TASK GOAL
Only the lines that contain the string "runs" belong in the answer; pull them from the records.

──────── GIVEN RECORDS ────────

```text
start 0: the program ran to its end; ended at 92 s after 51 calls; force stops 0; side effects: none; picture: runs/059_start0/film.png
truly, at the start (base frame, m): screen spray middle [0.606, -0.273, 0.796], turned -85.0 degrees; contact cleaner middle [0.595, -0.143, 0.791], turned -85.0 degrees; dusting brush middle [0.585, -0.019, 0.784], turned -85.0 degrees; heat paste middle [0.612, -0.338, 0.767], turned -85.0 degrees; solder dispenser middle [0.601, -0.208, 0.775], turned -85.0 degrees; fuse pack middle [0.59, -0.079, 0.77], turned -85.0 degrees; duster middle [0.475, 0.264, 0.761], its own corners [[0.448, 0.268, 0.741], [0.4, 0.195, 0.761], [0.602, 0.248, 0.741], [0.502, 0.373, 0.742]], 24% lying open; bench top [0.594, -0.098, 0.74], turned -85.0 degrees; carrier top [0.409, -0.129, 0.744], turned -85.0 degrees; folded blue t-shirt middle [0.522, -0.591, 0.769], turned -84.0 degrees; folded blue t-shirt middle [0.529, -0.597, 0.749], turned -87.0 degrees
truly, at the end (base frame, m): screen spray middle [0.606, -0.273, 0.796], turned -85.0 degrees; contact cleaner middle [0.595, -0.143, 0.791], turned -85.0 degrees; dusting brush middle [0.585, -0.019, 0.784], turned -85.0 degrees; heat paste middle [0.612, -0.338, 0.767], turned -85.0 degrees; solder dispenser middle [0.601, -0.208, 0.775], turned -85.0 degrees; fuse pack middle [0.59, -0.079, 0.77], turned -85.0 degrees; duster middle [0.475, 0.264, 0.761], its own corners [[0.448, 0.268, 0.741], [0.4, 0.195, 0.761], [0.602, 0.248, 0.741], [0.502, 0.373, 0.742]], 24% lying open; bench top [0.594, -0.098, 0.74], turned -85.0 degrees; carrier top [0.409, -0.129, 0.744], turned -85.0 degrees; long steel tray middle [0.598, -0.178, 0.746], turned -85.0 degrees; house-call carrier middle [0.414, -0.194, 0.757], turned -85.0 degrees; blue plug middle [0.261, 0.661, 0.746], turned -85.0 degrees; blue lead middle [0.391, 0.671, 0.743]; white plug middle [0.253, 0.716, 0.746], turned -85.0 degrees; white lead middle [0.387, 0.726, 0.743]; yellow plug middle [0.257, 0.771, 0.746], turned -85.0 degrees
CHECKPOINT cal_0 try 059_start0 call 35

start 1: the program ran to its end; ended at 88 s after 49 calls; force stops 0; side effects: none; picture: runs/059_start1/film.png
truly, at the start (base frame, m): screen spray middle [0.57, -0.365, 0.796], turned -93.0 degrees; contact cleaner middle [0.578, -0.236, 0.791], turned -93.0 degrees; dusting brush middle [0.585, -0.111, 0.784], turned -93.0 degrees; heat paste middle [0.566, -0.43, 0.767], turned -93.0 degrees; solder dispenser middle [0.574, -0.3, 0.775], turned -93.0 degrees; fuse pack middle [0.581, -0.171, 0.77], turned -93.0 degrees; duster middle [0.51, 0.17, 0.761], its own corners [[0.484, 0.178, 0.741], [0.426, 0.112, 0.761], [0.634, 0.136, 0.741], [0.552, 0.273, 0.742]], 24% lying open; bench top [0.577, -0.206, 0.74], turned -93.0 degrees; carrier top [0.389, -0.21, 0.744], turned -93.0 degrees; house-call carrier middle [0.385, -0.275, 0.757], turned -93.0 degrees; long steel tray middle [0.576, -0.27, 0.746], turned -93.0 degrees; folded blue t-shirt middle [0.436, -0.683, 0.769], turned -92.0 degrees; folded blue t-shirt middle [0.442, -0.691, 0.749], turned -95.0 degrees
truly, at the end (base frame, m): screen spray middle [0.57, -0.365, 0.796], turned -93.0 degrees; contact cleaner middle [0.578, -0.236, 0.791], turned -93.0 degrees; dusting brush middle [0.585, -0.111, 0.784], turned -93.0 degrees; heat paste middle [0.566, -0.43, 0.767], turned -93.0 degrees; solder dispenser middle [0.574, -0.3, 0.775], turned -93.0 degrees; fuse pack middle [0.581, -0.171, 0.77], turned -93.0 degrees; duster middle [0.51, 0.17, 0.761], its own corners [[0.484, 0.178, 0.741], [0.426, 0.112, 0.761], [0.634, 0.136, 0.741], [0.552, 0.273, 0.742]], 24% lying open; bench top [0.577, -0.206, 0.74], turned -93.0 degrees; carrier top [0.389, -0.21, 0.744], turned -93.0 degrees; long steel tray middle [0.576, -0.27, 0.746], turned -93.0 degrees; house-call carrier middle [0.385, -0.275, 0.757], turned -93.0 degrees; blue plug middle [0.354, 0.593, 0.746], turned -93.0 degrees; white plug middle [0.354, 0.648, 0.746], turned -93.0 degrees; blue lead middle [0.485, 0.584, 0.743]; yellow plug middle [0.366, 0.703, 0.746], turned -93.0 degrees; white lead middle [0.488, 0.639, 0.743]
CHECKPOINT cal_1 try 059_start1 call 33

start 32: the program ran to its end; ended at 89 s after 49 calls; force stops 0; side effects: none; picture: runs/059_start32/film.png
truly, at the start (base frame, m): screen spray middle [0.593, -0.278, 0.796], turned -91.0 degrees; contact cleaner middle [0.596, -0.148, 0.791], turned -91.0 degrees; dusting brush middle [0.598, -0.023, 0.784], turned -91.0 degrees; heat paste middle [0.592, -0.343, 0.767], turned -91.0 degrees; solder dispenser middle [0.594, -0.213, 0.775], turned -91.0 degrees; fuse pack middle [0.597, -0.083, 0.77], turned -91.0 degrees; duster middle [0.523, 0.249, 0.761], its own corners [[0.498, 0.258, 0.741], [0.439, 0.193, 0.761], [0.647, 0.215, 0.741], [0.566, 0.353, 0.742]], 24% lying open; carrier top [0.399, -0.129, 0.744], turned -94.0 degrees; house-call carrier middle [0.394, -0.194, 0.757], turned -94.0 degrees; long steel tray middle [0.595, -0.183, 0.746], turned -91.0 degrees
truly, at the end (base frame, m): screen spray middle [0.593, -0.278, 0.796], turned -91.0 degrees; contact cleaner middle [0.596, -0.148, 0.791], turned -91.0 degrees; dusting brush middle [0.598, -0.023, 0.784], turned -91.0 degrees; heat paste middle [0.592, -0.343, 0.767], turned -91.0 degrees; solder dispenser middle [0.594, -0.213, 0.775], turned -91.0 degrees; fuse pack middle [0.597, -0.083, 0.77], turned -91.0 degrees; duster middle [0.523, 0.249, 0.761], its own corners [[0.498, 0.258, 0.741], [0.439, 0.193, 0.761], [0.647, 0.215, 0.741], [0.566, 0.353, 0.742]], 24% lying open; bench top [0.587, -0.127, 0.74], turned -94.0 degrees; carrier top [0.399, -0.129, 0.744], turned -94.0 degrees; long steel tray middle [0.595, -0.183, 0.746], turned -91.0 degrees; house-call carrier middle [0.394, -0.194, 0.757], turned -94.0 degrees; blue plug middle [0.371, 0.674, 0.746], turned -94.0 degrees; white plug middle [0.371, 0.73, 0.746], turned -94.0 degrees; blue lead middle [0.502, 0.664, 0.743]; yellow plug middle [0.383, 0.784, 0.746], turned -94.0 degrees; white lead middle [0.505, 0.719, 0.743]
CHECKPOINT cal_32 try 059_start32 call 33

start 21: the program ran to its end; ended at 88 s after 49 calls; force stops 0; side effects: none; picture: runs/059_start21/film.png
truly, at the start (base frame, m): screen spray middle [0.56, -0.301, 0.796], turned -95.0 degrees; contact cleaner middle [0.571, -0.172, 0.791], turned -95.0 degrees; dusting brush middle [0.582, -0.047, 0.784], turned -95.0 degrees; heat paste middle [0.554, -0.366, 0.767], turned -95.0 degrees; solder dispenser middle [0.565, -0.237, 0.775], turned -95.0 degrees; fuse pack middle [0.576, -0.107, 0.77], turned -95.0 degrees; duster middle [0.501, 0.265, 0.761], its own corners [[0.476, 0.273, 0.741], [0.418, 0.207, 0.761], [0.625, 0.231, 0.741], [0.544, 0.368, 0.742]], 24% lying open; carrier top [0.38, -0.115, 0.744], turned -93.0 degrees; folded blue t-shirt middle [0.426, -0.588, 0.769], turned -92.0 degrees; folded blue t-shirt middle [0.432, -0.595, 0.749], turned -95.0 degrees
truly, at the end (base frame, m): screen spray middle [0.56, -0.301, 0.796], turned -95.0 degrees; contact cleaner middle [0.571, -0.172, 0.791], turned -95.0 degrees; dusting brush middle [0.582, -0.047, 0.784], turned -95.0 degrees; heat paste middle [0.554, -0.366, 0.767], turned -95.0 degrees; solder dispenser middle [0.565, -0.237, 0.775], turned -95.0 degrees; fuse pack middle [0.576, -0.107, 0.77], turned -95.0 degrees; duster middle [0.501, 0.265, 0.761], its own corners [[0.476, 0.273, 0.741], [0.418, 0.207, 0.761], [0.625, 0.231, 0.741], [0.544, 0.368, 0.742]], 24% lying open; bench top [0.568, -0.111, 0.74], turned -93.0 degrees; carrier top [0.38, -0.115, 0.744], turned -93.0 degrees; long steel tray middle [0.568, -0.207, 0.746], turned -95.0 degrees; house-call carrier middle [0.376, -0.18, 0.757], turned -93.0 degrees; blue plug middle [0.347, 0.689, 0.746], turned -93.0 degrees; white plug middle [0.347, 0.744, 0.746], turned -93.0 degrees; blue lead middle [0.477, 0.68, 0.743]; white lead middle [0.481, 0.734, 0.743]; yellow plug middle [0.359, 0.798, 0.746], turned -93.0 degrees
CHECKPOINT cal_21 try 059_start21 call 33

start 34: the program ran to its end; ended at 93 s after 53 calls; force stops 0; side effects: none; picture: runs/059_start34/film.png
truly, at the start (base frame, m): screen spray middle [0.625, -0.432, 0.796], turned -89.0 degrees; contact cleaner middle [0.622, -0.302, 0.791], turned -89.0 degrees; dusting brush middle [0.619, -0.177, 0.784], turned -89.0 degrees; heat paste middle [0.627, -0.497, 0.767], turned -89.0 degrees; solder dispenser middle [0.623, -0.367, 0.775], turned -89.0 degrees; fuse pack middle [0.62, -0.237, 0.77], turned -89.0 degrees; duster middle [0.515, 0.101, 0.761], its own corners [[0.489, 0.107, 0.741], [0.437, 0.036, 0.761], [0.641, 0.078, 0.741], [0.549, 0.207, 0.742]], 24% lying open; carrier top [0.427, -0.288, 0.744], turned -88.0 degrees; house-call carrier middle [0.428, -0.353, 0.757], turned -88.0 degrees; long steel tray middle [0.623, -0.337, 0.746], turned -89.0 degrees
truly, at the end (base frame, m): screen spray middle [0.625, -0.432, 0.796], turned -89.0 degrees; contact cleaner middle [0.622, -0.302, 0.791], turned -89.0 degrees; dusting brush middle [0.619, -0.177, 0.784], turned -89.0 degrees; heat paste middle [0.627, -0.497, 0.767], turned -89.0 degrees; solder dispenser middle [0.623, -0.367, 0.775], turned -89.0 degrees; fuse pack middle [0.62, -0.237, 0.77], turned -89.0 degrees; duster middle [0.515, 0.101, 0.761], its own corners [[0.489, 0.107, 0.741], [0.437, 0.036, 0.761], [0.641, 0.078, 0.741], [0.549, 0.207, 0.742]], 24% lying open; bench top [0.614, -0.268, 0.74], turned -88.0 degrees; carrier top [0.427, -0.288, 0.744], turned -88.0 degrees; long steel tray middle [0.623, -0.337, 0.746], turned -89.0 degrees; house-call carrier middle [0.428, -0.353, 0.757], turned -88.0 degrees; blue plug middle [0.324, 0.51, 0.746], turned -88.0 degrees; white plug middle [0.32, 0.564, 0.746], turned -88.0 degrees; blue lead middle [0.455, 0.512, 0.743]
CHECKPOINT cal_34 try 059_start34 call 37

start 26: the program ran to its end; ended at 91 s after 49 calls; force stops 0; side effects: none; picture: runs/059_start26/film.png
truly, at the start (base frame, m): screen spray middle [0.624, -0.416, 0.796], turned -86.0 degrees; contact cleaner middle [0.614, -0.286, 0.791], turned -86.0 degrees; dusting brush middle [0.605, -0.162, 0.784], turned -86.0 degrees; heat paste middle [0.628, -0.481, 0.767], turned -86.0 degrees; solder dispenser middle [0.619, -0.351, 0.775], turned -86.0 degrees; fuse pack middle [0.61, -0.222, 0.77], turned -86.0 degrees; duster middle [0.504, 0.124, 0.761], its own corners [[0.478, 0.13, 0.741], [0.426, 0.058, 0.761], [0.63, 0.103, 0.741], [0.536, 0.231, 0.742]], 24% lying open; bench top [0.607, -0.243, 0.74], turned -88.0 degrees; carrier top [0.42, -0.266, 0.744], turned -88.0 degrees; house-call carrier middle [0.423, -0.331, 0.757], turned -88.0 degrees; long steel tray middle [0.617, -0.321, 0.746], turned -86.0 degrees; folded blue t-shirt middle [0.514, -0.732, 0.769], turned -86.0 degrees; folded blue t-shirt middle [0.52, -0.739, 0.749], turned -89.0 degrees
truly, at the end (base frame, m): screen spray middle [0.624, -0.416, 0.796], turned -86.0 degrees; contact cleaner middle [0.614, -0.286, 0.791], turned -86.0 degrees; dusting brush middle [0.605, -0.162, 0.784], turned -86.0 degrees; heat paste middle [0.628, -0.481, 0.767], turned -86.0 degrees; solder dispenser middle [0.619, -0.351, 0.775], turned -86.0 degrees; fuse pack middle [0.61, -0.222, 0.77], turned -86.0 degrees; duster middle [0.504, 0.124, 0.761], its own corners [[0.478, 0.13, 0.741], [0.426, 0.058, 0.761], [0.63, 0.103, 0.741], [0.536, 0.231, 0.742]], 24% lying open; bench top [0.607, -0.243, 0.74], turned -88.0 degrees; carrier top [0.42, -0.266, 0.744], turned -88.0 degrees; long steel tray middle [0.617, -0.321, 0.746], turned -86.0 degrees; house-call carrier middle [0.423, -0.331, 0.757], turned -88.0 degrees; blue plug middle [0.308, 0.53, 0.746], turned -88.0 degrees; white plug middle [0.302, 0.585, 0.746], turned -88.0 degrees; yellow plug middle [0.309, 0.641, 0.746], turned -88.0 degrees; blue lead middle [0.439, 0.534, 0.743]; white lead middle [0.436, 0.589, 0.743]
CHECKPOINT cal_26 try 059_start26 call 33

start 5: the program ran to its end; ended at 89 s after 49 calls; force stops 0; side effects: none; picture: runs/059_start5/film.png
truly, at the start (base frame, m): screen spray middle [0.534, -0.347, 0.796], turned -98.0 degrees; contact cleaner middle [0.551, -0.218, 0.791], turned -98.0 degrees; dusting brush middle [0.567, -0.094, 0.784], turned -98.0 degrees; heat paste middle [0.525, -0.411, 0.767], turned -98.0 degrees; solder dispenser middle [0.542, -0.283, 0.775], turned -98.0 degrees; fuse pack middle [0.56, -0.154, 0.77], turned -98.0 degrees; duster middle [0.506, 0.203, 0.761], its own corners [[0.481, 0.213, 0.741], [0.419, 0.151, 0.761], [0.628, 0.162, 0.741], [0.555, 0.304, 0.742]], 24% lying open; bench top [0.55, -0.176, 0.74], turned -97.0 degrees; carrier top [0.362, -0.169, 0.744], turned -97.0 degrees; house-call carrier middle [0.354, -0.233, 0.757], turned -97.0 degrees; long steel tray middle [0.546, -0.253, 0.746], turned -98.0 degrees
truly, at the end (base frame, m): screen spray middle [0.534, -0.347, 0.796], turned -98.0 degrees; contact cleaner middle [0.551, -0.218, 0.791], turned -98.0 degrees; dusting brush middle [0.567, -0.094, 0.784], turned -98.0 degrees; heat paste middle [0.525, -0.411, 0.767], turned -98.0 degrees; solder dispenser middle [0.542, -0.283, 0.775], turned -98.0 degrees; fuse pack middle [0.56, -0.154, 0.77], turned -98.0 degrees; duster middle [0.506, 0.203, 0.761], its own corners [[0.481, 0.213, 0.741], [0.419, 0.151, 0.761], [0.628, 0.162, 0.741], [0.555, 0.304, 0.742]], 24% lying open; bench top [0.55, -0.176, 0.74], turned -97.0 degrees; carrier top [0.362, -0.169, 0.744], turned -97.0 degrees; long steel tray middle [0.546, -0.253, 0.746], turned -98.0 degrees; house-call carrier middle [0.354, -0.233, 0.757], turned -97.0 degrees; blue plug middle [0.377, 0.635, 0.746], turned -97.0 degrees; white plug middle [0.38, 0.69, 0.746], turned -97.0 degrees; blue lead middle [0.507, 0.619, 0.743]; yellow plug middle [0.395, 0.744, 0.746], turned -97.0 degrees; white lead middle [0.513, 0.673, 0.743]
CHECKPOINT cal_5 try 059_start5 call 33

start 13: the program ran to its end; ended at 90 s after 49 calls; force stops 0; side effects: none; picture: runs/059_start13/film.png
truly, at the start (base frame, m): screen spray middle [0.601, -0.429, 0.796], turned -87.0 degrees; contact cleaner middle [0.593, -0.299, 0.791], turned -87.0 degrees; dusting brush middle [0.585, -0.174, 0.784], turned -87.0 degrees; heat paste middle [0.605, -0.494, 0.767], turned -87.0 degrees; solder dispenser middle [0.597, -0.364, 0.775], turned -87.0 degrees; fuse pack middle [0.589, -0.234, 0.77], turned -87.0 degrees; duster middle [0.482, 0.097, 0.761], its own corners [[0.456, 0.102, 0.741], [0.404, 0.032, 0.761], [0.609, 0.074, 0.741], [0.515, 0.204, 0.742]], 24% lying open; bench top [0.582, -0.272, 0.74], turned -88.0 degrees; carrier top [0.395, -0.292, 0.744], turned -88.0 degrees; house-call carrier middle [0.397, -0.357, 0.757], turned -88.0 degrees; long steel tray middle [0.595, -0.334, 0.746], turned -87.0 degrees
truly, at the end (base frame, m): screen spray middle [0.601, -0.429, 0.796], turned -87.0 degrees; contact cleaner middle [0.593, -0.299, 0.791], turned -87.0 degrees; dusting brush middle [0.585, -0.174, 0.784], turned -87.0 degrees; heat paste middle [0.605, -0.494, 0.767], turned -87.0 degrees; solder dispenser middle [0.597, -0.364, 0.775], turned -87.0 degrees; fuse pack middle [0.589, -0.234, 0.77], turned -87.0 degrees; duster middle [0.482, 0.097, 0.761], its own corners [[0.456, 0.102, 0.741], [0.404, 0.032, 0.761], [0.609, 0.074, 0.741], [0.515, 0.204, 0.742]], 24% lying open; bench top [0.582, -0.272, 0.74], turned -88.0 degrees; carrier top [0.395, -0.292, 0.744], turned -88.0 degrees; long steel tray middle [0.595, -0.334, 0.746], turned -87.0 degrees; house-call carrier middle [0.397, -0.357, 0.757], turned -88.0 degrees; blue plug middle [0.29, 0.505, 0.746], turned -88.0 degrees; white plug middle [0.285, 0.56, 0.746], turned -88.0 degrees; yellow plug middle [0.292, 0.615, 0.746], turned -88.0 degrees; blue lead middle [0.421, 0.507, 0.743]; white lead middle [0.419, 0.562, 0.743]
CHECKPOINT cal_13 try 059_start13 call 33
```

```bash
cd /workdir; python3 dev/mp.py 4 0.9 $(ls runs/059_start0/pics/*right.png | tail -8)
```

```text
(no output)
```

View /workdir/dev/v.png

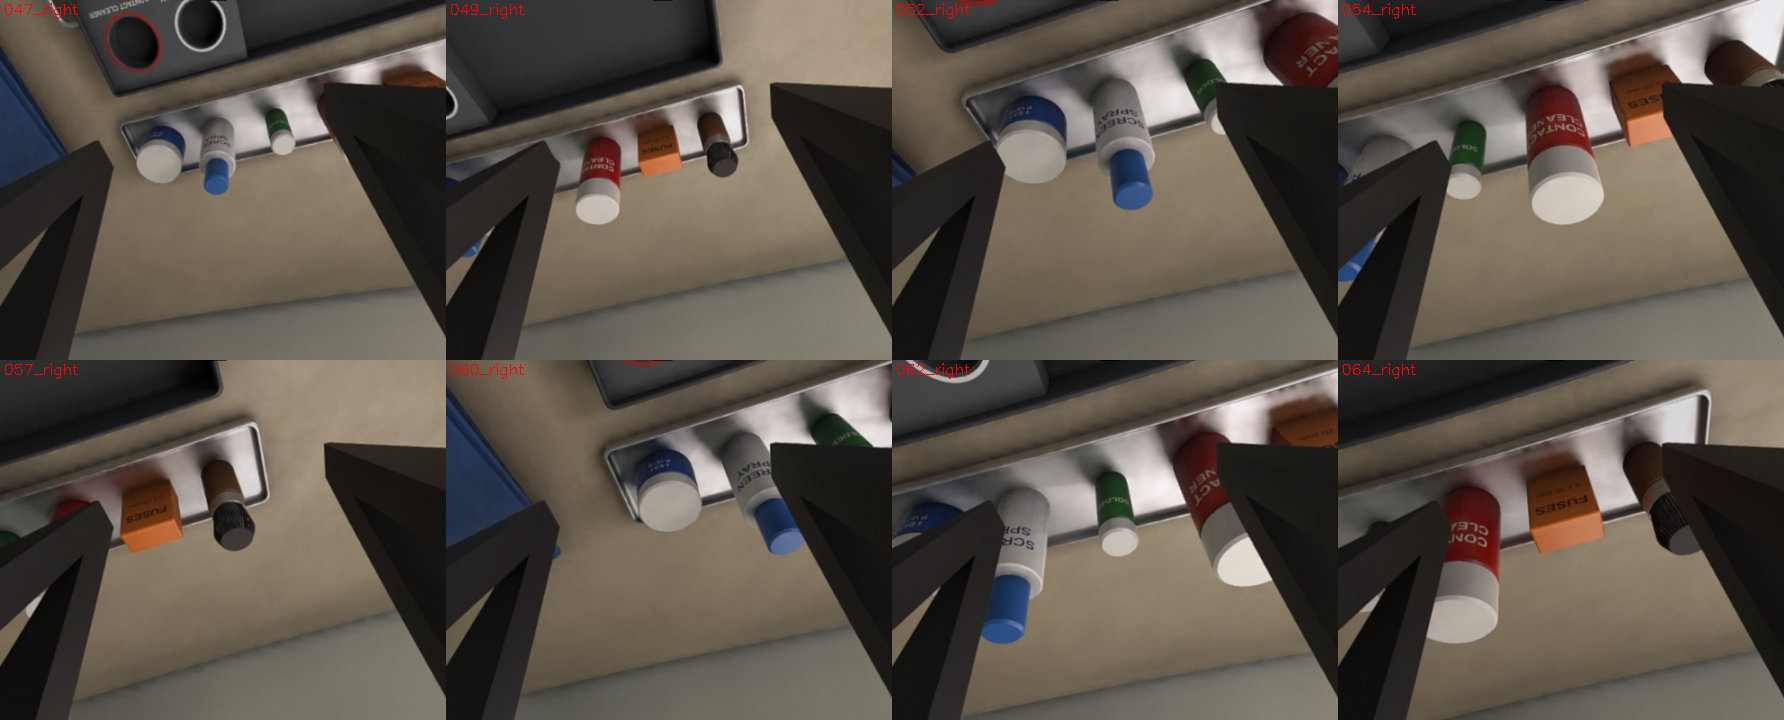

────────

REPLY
start 0: the program ran to its end; ended at 92 s after 51 calls; force stops 0; side effects: none; picture: runs/059_start0/film.png
start 1: the program ran to its end; ended at 88 s after 49 calls; force stops 0; side effects: none; picture: runs/059_start1/film.png
start 32: the program ran to its end; ended at 89 s after 49 calls; force stops 0; side effects: none; picture: runs/059_start32/film.png
start 21: the program ran to its end; ended at 88 s after 49 calls; force stops 0; side effects: none; picture: runs/059_start21/film.png
start 34: the program ran to its end; ended at 93 s after 53 calls; force stops 0; side effects: none; picture: runs/059_start34/film.png
start 26: the program ran to its end; ended at 91 s after 49 calls; force stops 0; side effects: none; picture: runs/059_start26/film.png
start 5: the program ran to its end; ended at 89 s after 49 calls; force stops 0; side effects: none; picture: runs/059_start5/film.png
start 13: the program ran to its end; ended at 90 s after 49 calls; force stops 0; side effects: none; picture: runs/059_start13/film.png
cd /workdir; python3 dev/mp.py 4 0.9 $(ls runs/059_start0/pics/*right.png | tail -8)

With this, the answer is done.